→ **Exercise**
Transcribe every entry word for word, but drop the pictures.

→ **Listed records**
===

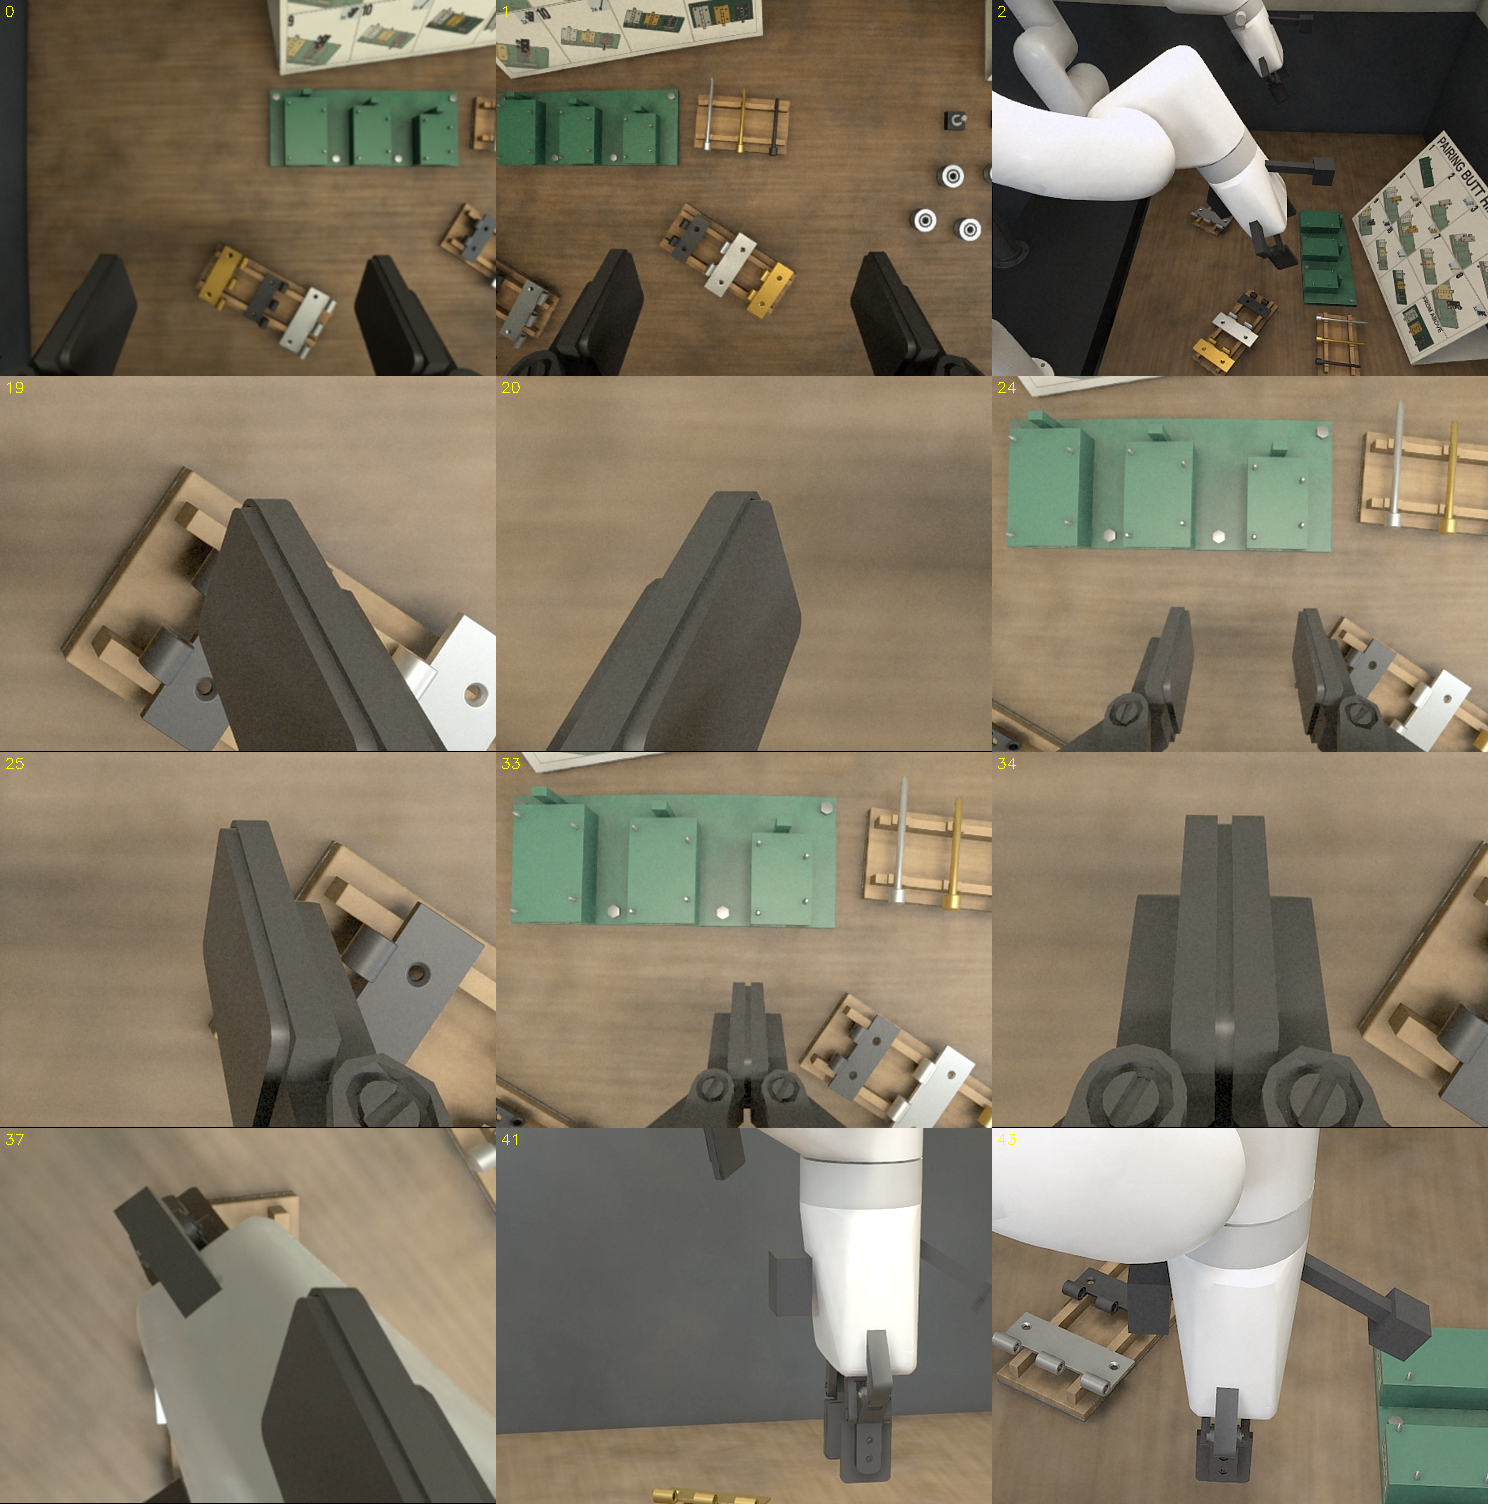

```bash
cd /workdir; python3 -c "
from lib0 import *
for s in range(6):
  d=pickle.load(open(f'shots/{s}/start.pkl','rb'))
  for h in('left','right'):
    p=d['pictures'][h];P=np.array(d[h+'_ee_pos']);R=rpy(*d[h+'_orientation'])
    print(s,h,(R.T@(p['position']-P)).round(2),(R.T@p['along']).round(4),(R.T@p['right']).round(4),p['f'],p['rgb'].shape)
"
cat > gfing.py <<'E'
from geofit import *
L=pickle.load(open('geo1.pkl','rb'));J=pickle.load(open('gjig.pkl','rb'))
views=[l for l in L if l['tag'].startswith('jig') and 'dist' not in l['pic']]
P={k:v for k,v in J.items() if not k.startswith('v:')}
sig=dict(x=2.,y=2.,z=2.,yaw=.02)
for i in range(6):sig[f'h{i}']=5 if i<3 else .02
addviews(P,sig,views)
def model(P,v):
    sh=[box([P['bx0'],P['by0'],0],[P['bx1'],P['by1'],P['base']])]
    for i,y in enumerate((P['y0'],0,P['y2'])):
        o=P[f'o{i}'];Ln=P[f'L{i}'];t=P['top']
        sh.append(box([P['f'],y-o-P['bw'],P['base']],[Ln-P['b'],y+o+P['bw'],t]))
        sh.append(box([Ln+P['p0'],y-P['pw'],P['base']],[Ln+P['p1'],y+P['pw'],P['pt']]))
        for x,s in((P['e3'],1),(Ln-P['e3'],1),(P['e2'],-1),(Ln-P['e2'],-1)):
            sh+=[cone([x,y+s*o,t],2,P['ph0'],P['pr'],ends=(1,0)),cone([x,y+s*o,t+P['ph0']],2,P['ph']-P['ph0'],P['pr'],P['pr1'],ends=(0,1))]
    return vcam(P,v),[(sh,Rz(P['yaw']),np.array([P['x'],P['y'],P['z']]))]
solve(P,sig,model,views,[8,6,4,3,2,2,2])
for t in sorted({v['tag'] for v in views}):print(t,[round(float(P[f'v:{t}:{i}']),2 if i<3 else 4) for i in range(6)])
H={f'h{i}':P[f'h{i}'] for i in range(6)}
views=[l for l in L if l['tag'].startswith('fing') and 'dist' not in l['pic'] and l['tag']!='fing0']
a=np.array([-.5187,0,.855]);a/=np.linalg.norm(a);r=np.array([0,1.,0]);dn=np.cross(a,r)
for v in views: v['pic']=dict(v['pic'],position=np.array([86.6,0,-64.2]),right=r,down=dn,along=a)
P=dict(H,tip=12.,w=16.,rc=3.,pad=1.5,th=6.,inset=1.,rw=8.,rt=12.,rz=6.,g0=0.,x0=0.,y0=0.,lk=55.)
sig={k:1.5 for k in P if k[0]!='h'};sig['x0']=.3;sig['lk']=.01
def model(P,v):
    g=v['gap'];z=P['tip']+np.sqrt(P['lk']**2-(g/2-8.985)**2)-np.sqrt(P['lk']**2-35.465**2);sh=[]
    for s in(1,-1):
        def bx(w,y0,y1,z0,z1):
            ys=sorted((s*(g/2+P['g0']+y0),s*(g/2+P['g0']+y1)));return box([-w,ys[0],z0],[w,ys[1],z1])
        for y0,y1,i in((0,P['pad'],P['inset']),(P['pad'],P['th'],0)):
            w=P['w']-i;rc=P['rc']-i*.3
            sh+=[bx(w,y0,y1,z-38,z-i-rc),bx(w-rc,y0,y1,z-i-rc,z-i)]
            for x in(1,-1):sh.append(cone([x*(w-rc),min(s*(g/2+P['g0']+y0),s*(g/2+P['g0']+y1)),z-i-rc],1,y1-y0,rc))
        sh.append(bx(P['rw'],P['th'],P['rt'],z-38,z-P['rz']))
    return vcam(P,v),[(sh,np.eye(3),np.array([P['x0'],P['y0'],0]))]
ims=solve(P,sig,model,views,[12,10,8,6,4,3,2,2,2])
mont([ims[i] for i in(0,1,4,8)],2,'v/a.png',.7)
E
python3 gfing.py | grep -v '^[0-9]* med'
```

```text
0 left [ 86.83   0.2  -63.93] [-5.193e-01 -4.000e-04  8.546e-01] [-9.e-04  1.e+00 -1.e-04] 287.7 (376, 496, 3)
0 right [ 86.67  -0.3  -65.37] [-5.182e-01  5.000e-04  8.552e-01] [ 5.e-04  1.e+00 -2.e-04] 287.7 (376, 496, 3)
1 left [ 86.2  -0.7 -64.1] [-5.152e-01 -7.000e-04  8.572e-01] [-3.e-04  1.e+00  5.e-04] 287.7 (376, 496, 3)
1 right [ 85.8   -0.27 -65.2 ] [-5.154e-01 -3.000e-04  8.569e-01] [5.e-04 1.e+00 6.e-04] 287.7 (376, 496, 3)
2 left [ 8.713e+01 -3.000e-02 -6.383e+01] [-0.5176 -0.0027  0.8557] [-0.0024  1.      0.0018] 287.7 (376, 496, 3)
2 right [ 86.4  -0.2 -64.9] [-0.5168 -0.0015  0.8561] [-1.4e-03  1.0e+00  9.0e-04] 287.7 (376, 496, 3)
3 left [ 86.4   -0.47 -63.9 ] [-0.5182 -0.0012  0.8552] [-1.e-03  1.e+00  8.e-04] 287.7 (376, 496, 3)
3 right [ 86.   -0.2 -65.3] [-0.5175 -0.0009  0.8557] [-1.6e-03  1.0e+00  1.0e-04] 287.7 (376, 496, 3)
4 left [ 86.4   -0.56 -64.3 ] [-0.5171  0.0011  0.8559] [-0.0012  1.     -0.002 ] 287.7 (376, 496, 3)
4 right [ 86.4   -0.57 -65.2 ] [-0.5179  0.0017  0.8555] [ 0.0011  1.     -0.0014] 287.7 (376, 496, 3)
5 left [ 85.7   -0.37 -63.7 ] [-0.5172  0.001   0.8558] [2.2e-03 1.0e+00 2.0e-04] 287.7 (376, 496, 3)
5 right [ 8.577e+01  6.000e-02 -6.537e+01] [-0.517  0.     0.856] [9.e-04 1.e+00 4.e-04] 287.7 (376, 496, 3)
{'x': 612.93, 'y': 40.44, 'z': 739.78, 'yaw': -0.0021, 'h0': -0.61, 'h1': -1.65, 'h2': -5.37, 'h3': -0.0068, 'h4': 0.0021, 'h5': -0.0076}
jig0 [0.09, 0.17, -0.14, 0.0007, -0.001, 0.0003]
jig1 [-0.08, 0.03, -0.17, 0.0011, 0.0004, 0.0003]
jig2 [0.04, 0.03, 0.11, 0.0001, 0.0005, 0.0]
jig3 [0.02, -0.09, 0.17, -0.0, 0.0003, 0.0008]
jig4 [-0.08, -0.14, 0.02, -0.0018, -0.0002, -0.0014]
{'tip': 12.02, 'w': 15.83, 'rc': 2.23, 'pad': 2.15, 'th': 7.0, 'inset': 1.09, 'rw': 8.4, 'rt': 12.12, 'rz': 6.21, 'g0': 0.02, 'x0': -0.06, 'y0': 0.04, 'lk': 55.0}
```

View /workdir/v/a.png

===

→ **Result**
```bash
cd /workdir; python3 -c "
from lib0 import *
for s in range(6):
  d=pickle.load(open(f'shots/{s}/start.pkl','rb'))
  for h in('left','right'):
    p=d['pictures'][h];P=np.array(d[h+'_ee_pos']);R=rpy(*d[h+'_orientation'])
    print(s,h,(R.T@(p['position']-P)).round(2),(R.T@p['along']).round(4),(R.T@p['right']).round(4),p['f'],p['rgb'].shape)
"
cat > gfing.py <<'E'
from geofit import *
L=pickle.load(open('geo1.pkl','rb'));J=pickle.load(open('gjig.pkl','rb'))
views=[l for l in L if l['tag'].startswith('jig') and 'dist' not in l['pic']]
P={k:v for k,v in J.items() if not k.startswith('v:')}
sig=dict(x=2.,y=2.,z=2.,yaw=.02)
for i in range(6):sig[f'h{i}']=5 if i<3 else .02
addviews(P,sig,views)
def model(P,v):
    sh=[box([P['bx0'],P['by0'],0],[P['bx1'],P['by1'],P['base']])]
    for i,y in enumerate((P['y0'],0,P['y2'])):
        o=P[f'o{i}'];Ln=P[f'L{i}'];t=P['top']
        sh.append(box([P['f'],y-o-P['bw'],P['base']],[Ln-P['b'],y+o+P['bw'],t]))
        sh.append(box([Ln+P['p0'],y-P['pw'],P['base']],[Ln+P['p1'],y+P['pw'],P['pt']]))
        for x,s in((P['e3'],1),(Ln-P['e3'],1),(P['e2'],-1),(Ln-P['e2'],-1)):
            sh+=[cone([x,y+s*o,t],2,P['ph0'],P['pr'],ends=(1,0)),cone([x,y+s*o,t+P['ph0']],2,P['ph']-P['ph0'],P['pr'],P['pr1'],ends=(0,1))]
    return vcam(P,v),[(sh,Rz(P['yaw']),np.array([P['x'],P['y'],P['z']]))]
solve(P,sig,model,views,[8,6,4,3,2,2,2])
for t in sorted({v['tag'] for v in views}):print(t,[round(float(P[f'v:{t}:{i}']),2 if i<3 else 4) for i in range(6)])
H={f'h{i}':P[f'h{i}'] for i in range(6)}
views=[l for l in L if l['tag'].startswith('fing') and 'dist' not in l['pic'] and l['tag']!='fing0']
a=np.array([-.5187,0,.855]);a/=np.linalg.norm(a);r=np.array([0,1.,0]);dn=np.cross(a,r)
for v in views: v['pic']=dict(v['pic'],position=np.array([86.6,0,-64.2]),right=r,down=dn,along=a)
P=dict(H,tip=12.,w=16.,rc=3.,pad=1.5,th=6.,inset=1.,rw=8.,rt=12.,rz=6.,g0=0.,x0=0.,y0=0.,lk=55.)
sig={k:1.5 for k in P if k[0]!='h'};sig['x0']=.3;sig['lk']=.01
def model(P,v):
    g=v['gap'];z=P['tip']+np.sqrt(P['lk']**2-(g/2-8.985)**2)-np.sqrt(P['lk']**2-35.465**2);sh=[]
    for s in(1,-1):
        def bx(w,y0,y1,z0,z1):
            ys=sorted((s*(g/2+P['g0']+y0),s*(g/2+P['g0']+y1)));return box([-w,ys[0],z0],[w,ys[1],z1])
        for y0,y1,i in((0,P['pad'],P['inset']),(P['pad'],P['th'],0)):
            w=P['w']-i;rc=P['rc']-i*.3
            sh+=[bx(w,y0,y1,z-38,z-i-rc),bx(w-rc,y0,y1,z-i-rc,z-i)]
            for x in(1,-1):sh.append(cone([x*(w-rc),min(s*(g/2+P['g0']+y0),s*(g/2+P['g0']+y1)),z-i-rc],1,y1-y0,rc))
        sh.append(bx(P['rw'],P['th'],P['rt'],z-38,z-P['rz']))
    return vcam(P,v),[(sh,np.eye(3),np.array([P['x0'],P['y0'],0]))]
ims=solve(P,sig,model,views,[12,10,8,6,4,3,2,2,2])
mont([ims[i] for i in(0,1,4,8)],2,'v/a.png',.7)
E
python3 gfing.py | grep -v '^[0-9]* med'
```

```text
0 left [ 86.83   0.2  -63.93] [-5.193e-01 -4.000e-04  8.546e-01] [-9.e-04  1.e+00 -1.e-04] 287.7 (376, 496, 3)
0 right [ 86.67  -0.3  -65.37] [-5.182e-01  5.000e-04  8.552e-01] [ 5.e-04  1.e+00 -2.e-04] 287.7 (376, 496, 3)
1 left [ 86.2  -0.7 -64.1] [-5.152e-01 -7.000e-04  8.572e-01] [-3.e-04  1.e+00  5.e-04] 287.7 (376, 496, 3)
1 right [ 85.8   -0.27 -65.2 ] [-5.154e-01 -3.000e-04  8.569e-01] [5.e-04 1.e+00 6.e-04] 287.7 (376, 496, 3)
2 left [ 8.713e+01 -3.000e-02 -6.383e+01] [-0.5176 -0.0027  0.8557] [-0.0024  1.      0.0018] 287.7 (376, 496, 3)
2 right [ 86.4  -0.2 -64.9] [-0.5168 -0.0015  0.8561] [-1.4e-03  1.0e+00  9.0e-04] 287.7 (376, 496, 3)
3 left [ 86.4   -0.47 -63.9 ] [-0.5182 -0.0012  0.8552] [-1.e-03  1.e+00  8.e-04] 287.7 (376, 496, 3)
3 right [ 86.   -0.2 -65.3] [-0.5175 -0.0009  0.8557] [-1.6e-03  1.0e+00  1.0e-04] 287.7 (376, 496, 3)
4 left [ 86.4   -0.56 -64.3 ] [-0.5171  0.0011  0.8559] [-0.0012  1.     -0.002 ] 287.7 (376, 496, 3)
4 right [ 86.4   -0.57 -65.2 ] [-0.5179  0.0017  0.8555] [ 0.0011  1.     -0.0014] 287.7 (376, 496, 3)
5 left [ 85.7   -0.37 -63.7 ] [-0.5172  0.001   0.8558] [2.2e-03 1.0e+00 2.0e-04] 287.7 (376, 496, 3)
5 right [ 8.577e+01  6.000e-02 -6.537e+01] [-0.517  0.     0.856] [9.e-04 1.e+00 4.e-04] 287.7 (376, 496, 3)
{'x': 612.93, 'y': 40.44, 'z': 739.78, 'yaw': -0.0021, 'h0': -0.61, 'h1': -1.65, 'h2': -5.37, 'h3': -0.0068, 'h4': 0.0021, 'h5': -0.0076}
jig0 [0.09, 0.17, -0.14, 0.0007, -0.001, 0.0003]
jig1 [-0.08, 0.03, -0.17, 0.0011, 0.0004, 0.0003]
jig2 [0.04, 0.03, 0.11, 0.0001, 0.0005, 0.0]
jig3 [0.02, -0.09, 0.17, -0.0, 0.0003, 0.0008]
jig4 [-0.08, -0.14, 0.02, -0.0018, -0.0002, -0.0014]
{'tip': 12.02, 'w': 15.83, 'rc': 2.23, 'pad': 2.15, 'th': 7.0, 'inset': 1.09, 'rw': 8.4, 'rt': 12.12, 'rz': 6.21, 'g0': 0.02, 'x0': -0.06, 'y0': 0.04, 'lk': 55.0}
```

View /workdir/v/a.png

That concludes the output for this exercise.